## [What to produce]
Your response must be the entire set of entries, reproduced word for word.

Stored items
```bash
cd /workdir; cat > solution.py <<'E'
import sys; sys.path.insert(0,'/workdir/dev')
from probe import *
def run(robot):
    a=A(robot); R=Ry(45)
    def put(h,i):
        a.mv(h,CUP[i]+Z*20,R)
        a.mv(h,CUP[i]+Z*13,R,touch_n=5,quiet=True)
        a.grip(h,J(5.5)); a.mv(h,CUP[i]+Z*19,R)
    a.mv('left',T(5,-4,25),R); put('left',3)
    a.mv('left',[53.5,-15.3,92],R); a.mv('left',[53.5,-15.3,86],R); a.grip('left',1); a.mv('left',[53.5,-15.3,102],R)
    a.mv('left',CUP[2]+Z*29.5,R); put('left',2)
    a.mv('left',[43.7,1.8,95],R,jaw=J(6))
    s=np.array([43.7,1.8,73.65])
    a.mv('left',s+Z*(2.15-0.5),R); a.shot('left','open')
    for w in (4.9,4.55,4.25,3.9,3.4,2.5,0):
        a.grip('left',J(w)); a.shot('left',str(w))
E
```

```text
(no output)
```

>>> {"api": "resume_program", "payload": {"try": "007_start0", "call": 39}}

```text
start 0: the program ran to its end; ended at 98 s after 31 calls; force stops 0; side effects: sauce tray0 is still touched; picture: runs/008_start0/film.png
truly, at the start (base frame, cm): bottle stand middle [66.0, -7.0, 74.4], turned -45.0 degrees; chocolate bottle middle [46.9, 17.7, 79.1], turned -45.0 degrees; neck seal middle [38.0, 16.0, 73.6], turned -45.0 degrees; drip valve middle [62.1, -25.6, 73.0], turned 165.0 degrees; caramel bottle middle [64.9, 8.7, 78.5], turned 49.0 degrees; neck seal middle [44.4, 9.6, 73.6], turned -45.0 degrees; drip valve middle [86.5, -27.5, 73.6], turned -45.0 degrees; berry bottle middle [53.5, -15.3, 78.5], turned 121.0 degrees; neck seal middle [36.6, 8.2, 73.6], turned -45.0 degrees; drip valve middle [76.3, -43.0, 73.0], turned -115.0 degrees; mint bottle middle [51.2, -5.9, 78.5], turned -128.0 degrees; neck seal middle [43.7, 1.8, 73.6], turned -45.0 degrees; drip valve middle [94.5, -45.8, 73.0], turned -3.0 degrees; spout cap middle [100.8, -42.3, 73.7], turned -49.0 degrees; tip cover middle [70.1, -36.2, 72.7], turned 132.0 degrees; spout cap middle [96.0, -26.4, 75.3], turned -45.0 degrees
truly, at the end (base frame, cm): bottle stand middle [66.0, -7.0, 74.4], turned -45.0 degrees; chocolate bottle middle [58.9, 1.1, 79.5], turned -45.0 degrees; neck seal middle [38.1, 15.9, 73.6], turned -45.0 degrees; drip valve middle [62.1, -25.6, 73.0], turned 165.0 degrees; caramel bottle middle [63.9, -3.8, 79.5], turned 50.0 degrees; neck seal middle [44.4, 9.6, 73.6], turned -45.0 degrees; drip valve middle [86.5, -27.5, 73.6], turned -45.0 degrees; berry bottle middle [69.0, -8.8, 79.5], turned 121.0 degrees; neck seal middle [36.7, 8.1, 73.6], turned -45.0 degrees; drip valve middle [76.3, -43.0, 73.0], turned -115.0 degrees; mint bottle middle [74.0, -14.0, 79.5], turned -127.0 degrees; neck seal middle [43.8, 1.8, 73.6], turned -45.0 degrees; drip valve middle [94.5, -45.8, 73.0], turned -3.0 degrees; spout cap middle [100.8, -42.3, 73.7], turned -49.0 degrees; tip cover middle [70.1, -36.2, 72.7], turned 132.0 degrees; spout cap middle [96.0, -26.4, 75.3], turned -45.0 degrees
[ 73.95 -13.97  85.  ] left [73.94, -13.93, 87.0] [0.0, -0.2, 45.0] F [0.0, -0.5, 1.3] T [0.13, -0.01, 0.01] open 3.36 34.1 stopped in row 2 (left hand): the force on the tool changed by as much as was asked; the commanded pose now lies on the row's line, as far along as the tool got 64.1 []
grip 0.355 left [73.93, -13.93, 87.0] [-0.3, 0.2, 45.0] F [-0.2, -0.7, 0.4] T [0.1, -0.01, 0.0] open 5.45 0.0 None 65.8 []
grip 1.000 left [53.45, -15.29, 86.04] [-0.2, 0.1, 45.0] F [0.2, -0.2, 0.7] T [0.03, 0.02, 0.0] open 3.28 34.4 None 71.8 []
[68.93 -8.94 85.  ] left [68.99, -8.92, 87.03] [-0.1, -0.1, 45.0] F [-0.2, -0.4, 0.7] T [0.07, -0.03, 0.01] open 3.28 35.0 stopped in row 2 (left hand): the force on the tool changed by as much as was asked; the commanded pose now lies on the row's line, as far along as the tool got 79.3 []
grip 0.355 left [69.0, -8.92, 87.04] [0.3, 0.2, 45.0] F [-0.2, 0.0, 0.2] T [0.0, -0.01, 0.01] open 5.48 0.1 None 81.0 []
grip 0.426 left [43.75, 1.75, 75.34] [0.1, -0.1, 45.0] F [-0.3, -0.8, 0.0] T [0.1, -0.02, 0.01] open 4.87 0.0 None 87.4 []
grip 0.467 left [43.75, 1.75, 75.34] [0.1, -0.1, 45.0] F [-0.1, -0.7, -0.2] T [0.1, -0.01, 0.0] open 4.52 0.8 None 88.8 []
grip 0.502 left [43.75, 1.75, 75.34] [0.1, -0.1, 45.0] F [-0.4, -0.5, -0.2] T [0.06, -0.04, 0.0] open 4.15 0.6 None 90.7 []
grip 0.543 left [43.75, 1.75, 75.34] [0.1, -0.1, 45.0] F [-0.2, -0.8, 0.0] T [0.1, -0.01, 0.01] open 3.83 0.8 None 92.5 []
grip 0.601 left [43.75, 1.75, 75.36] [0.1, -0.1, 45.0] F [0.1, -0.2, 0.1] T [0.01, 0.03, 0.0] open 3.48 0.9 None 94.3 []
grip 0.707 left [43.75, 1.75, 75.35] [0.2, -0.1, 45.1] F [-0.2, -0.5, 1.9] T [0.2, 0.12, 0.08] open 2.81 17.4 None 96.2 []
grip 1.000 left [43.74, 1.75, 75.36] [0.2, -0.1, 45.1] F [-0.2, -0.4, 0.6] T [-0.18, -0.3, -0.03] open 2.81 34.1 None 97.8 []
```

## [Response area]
```bash
cd /workdir; cat > solution.py <<'E'
import sys; sys.path.insert(0,'/workdir/dev')
from probe import *
def run(robot):
    a=A(robot); R=Ry(45)
    def put(h,i):
        a.mv(h,CUP[i]+Z*20,R)
        a.mv(h,CUP[i]+Z*13,R,touch_n=5,quiet=True)
        a.grip(h,J(5.5)); a.mv(h,CUP[i]+Z*19,R)
    a.mv('left',T(5,-4,25),R); put('left',3)
    a.mv('left',[53.5,-15.3,92],R); a.mv('left',[53.5,-15.3,86],R); a.grip('left',1); a.mv('left',[53.5,-15.3,102],R)
    a.mv('left',CUP[2]+Z*29.5,R); put('left',2)
    a.mv('left',[43.7,1.8,95],R,jaw=J(6))
    s=np.array([43.7,1.8,73.65])
    a.mv('left',s+Z*(2.15-0.5),R); a.shot('left','open')
    for w in (4.9,4.55,4.25,3.9,3.4,2.5,0):
        a.grip('left',J(w)); a.shot('left',str(w))
E
```

```text
(no output)
```

>>> {"api": "resume_program", "payload": {"try": "007_start0", "call": 39}}

```text
start 0: the program ran to its end; ended at 98 s after 31 calls; force stops 0; side effects: sauce tray0 is still touched; picture: runs/008_start0/film.png
truly, at the start (base frame, cm): bottle stand middle [66.0, -7.0, 74.4], turned -45.0 degrees; chocolate bottle middle [46.9, 17.7, 79.1], turned -45.0 degrees; neck seal middle [38.0, 16.0, 73.6], turned -45.0 degrees; drip valve middle [62.1, -25.6, 73.0], turned 165.0 degrees; caramel bottle middle [64.9, 8.7, 78.5], turned 49.0 degrees; neck seal middle [44.4, 9.6, 73.6], turned -45.0 degrees; drip valve middle [86.5, -27.5, 73.6], turned -45.0 degrees; berry bottle middle [53.5, -15.3, 78.5], turned 121.0 degrees; neck seal middle [36.6, 8.2, 73.6], turned -45.0 degrees; drip valve middle [76.3, -43.0, 73.0], turned -115.0 degrees; mint bottle middle [51.2, -5.9, 78.5], turned -128.0 degrees; neck seal middle [43.7, 1.8, 73.6], turned -45.0 degrees; drip valve middle [94.5, -45.8, 73.0], turned -3.0 degrees; spout cap middle [100.8, -42.3, 73.7], turned -49.0 degrees; tip cover middle [70.1, -36.2, 72.7], turned 132.0 degrees; spout cap middle [96.0, -26.4, 75.3], turned -45.0 degrees
truly, at the end (base frame, cm): bottle stand middle [66.0, -7.0, 74.4], turned -45.0 degrees; chocolate bottle middle [58.9, 1.1, 79.5], turned -45.0 degrees; neck seal middle [38.1, 15.9, 73.6], turned -45.0 degrees; drip valve middle [62.1, -25.6, 73.0], turned 165.0 degrees; caramel bottle middle [63.9, -3.8, 79.5], turned 50.0 degrees; neck seal middle [44.4, 9.6, 73.6], turned -45.0 degrees; drip valve middle [86.5, -27.5, 73.6], turned -45.0 degrees; berry bottle middle [69.0, -8.8, 79.5], turned 121.0 degrees; neck seal middle [36.7, 8.1, 73.6], turned -45.0 degrees; drip valve middle [76.3, -43.0, 73.0], turned -115.0 degrees; mint bottle middle [74.0, -14.0, 79.5], turned -127.0 degrees; neck seal middle [43.8, 1.8, 73.6], turned -45.0 degrees; drip valve middle [94.5, -45.8, 73.0], turned -3.0 degrees; spout cap middle [100.8, -42.3, 73.7], turned -49.0 degrees; tip cover middle [70.1, -36.2, 72.7], turned 132.0 degrees; spout cap middle [96.0, -26.4, 75.3], turned -45.0 degrees
[ 73.95 -13.97  85.  ] left [73.94, -13.93, 87.0] [0.0, -0.2, 45.0] F [0.0, -0.5, 1.3] T [0.13, -0.01, 0.01] open 3.36 34.1 stopped in row 2 (left hand): the force on the tool changed by as much as was asked; the commanded pose now lies on the row's line, as far along as the tool got 64.1 []
grip 0.355 left [73.93, -13.93, 87.0] [-0.3, 0.2, 45.0] F [-0.2, -0.7, 0.4] T [0.1, -0.01, 0.0] open 5.45 0.0 None 65.8 []
grip 1.000 left [53.45, -15.29, 86.04] [-0.2, 0.1, 45.0] F [0.2, -0.2, 0.7] T [0.03, 0.02, 0.0] open 3.28 34.4 None 71.8 []
[68.93 -8.94 85.  ] left [68.99, -8.92, 87.03] [-0.1, -0.1, 45.0] F [-0.2, -0.4, 0.7] T [0.07, -0.03, 0.01] open 3.28 35.0 stopped in row 2 (left hand): the force on the tool changed by as much as was asked; the commanded pose now lies on the row's line, as far along as the tool got 79.3 []
grip 0.355 left [69.0, -8.92, 87.04] [0.3, 0.2, 45.0] F [-0.2, 0.0, 0.2] T [0.0, -0.01, 0.01] open 5.48 0.1 None 81.0 []
grip 0.426 left [43.75, 1.75, 75.34] [0.1, -0.1, 45.0] F [-0.3, -0.8, 0.0] T [0.1, -0.02, 0.01] open 4.87 0.0 None 87.4 []
grip 0.467 left [43.75, 1.75, 75.34] [0.1, -0.1, 45.0] F [-0.1, -0.7, -0.2] T [0.1, -0.01, 0.0] open 4.52 0.8 None 88.8 []
grip 0.502 left [43.75, 1.75, 75.34] [0.1, -0.1, 45.0] F [-0.4, -0.5, -0.2] T [0.06, -0.04, 0.0] open 4.15 0.6 None 90.7 []
grip 0.543 left [43.75, 1.75, 75.34] [0.1, -0.1, 45.0] F [-0.2, -0.8, 0.0] T [0.1, -0.01, 0.01] open 3.83 0.8 None 92.5 []
grip 0.601 left [43.75, 1.75, 75.36] [0.1, -0.1, 45.0] F [0.1, -0.2, 0.1] T [0.01, 0.03, 0.0] open 3.48 0.9 None 94.3 []
grip 0.707 left [43.75, 1.75, 75.35] [0.2, -0.1, 45.1] F [-0.2, -0.5, 1.9] T [0.2, 0.12, 0.08] open 2.81 17.4 None 96.2 []
grip 1.000 left [43.74, 1.75, 75.36] [0.2, -0.1, 45.1] F [-0.2, -0.4, 0.6] T [-0.18, -0.3, -0.03] open 2.81 34.1 None 97.8 []
```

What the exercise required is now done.